IgE-activated mast cells enhance TLR4-mediated antigen-specific CD4+ T cell responses

Mast cells are potent mediators of allergy and asthma, yet their role in regulating adaptive immunity remains ambiguous. On the surface of mast cells, the crosslinking of IgE bound to Fc epsilon RI by a specific antigen recognized by that IgE triggers the release of immune mediators such as histamine and cytokines capable of activating other immune cells; however, little is known about the mast cell contribution to the induction of endogenous, antigen-specific CD4(+) T cells.
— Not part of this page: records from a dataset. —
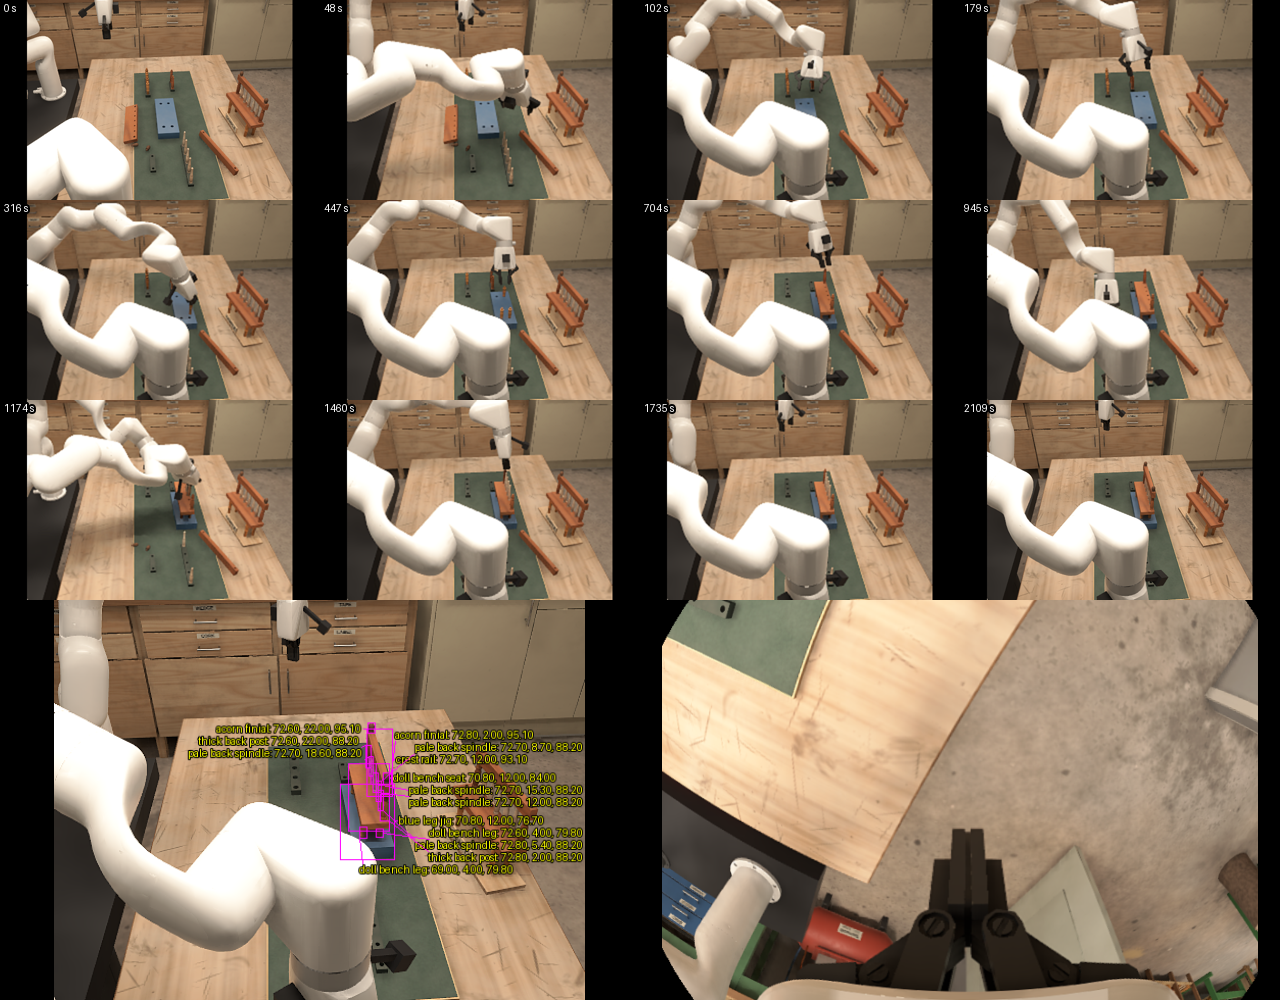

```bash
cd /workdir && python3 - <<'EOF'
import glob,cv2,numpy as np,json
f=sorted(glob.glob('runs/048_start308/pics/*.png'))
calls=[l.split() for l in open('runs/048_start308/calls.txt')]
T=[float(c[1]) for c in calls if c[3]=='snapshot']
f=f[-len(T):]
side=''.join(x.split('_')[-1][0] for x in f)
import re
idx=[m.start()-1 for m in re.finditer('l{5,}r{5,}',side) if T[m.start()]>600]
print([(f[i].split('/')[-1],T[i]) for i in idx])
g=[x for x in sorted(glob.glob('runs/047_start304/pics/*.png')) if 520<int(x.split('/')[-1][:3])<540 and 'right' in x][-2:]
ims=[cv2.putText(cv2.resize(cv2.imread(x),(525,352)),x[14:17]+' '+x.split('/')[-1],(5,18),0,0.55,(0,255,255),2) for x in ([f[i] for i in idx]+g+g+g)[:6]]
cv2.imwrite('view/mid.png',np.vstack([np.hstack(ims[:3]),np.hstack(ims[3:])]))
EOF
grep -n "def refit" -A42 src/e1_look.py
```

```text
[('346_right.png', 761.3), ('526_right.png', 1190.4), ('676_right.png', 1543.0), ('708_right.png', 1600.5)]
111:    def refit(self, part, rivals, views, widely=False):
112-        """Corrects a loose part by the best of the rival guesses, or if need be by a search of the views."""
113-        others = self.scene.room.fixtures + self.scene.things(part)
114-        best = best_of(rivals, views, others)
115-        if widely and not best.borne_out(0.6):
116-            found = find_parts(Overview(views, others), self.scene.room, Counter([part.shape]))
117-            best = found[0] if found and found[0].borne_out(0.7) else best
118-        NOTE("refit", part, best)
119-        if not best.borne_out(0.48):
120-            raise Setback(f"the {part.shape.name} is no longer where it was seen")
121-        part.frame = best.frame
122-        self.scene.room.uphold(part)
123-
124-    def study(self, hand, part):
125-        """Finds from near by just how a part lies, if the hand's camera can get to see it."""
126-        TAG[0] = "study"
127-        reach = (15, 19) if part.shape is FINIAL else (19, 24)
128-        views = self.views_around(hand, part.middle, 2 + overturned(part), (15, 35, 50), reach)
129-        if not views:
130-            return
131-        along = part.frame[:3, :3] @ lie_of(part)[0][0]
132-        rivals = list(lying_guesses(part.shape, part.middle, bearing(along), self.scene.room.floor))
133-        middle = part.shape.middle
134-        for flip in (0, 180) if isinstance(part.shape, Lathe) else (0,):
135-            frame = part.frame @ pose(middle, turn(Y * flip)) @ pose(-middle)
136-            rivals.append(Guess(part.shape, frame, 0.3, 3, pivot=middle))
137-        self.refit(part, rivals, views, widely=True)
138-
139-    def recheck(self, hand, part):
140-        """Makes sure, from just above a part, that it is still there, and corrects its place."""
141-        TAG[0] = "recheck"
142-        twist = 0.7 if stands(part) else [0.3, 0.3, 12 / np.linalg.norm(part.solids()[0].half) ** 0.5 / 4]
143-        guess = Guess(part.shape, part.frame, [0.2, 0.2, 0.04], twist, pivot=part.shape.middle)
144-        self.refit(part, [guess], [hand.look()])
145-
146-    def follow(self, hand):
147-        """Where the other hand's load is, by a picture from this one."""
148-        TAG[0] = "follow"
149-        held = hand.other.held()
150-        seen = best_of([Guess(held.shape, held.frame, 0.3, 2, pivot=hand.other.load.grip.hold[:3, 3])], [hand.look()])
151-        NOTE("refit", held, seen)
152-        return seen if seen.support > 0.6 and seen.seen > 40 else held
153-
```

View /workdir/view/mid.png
Here we examined the effects of specific mast cell activation in vivo on the initiation of an antigen-specific CD4(+) T cell response. While CD4(+) T cells were not enhanced by Fc epsilon RI stimulation alone, their activation was synergistically enhanced when Fc epsilon RI activation was combined with TLR4 stimulation. This enhanced activation was dependent on global TLR4 stimulation but appeared to be less dependent on mast cell expressed TLR4. This study provides important new evidence to support the role of mast cells as mediators of the antigen-specific adaptive immune response.

Automated summary

Mast cells play a significant role in releasing immune mediators in allergies and asthma, but their role in regulating adaptive immunity is still unclear. Research found that the activation of CD4(+) T cells is synergistically enhanced when Fc ε RI activation is combined with TLR4 stimulation, supporting the role of mast cells as mediators of the antigen-specific adaptive immune response.